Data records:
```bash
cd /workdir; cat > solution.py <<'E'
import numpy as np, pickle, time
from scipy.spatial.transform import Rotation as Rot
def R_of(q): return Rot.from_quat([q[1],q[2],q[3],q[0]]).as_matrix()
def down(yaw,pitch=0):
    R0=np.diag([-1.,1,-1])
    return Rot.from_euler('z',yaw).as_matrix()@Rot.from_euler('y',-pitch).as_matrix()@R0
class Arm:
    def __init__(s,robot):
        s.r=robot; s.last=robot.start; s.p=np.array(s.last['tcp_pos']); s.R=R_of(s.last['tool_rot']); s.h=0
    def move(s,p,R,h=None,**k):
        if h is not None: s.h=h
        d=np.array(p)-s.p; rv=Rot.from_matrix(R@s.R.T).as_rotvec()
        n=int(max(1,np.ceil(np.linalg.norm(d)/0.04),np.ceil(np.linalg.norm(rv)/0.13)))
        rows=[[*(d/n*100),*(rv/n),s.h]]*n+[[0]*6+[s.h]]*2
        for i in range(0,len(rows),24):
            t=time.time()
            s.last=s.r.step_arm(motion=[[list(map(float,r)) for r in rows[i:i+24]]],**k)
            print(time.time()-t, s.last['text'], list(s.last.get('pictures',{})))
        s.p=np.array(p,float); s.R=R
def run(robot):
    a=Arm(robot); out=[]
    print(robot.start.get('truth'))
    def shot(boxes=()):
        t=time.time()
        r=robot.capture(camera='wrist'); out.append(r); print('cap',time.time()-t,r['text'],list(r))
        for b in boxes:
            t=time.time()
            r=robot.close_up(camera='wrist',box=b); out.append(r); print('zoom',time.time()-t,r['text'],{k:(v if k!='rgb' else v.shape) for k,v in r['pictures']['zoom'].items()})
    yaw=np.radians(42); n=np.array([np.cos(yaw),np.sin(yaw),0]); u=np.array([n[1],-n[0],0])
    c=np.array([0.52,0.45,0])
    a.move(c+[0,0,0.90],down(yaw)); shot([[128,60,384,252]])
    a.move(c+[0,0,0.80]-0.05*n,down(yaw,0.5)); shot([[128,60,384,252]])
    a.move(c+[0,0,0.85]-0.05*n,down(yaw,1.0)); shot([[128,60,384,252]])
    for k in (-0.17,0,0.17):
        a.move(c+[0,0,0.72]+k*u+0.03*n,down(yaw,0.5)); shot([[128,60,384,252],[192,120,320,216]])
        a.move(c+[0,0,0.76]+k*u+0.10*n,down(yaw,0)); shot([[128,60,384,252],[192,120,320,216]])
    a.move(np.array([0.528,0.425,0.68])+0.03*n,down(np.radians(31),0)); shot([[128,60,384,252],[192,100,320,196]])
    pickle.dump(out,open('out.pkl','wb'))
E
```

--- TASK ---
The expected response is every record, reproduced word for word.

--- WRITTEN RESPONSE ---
```bash
cd /workdir; cat > solution.py <<'E'
import numpy as np, pickle, time
from scipy.spatial.transform import Rotation as Rot
def R_of(q): return Rot.from_quat([q[1],q[2],q[3],q[0]]).as_matrix()
def down(yaw,pitch=0):
    R0=np.diag([-1.,1,-1])
    return Rot.from_euler('z',yaw).as_matrix()@Rot.from_euler('y',-pitch).as_matrix()@R0
class Arm:
    def __init__(s,robot):
        s.r=robot; s.last=robot.start; s.p=np.array(s.last['tcp_pos']); s.R=R_of(s.last['tool_rot']); s.h=0
    def move(s,p,R,h=None,**k):
        if h is not None: s.h=h
        d=np.array(p)-s.p; rv=Rot.from_matrix(R@s.R.T).as_rotvec()
        n=int(max(1,np.ceil(np.linalg.norm(d)/0.04),np.ceil(np.linalg.norm(rv)/0.13)))
        rows=[[*(d/n*100),*(rv/n),s.h]]*n+[[0]*6+[s.h]]*2
        for i in range(0,len(rows),24):
            t=time.time()
            s.last=s.r.step_arm(motion=[[list(map(float,r)) for r in rows[i:i+24]]],**k)
            print(time.time()-t, s.last['text'], list(s.last.get('pictures',{})))
        s.p=np.array(p,float); s.R=R
def run(robot):
    a=Arm(robot); out=[]
    print(robot.start.get('truth'))
    def shot(boxes=()):
        t=time.time()
        r=robot.capture(camera='wrist'); out.append(r); print('cap',time.time()-t,r['text'],list(r))
        for b in boxes:
            t=time.time()
            r=robot.close_up(camera='wrist',box=b); out.append(r); print('zoom',time.time()-t,r['text'],{k:(v if k!='rgb' else v.shape) for k,v in r['pictures']['zoom'].items()})
    yaw=np.radians(42); n=np.array([np.cos(yaw),np.sin(yaw),0]); u=np.array([n[1],-n[0],0])
    c=np.array([0.52,0.45,0])
    a.move(c+[0,0,0.90],down(yaw)); shot([[128,60,384,252]])
    a.move(c+[0,0,0.80]-0.05*n,down(yaw,0.5)); shot([[128,60,384,252]])
    a.move(c+[0,0,0.85]-0.05*n,down(yaw,1.0)); shot([[128,60,384,252]])
    for k in (-0.17,0,0.17):
        a.move(c+[0,0,0.72]+k*u+0.03*n,down(yaw,0.5)); shot([[128,60,384,252],[192,120,320,216]])
        a.move(c+[0,0,0.76]+k*u+0.10*n,down(yaw,0)); shot([[128,60,384,252],[192,120,320,216]])
    a.move(np.array([0.528,0.425,0.68])+0.03*n,down(np.radians(31),0)); shot([[128,60,384,252],[192,100,320,196]])
    pickle.dump(out,open('out.pkl','wb'))
E
```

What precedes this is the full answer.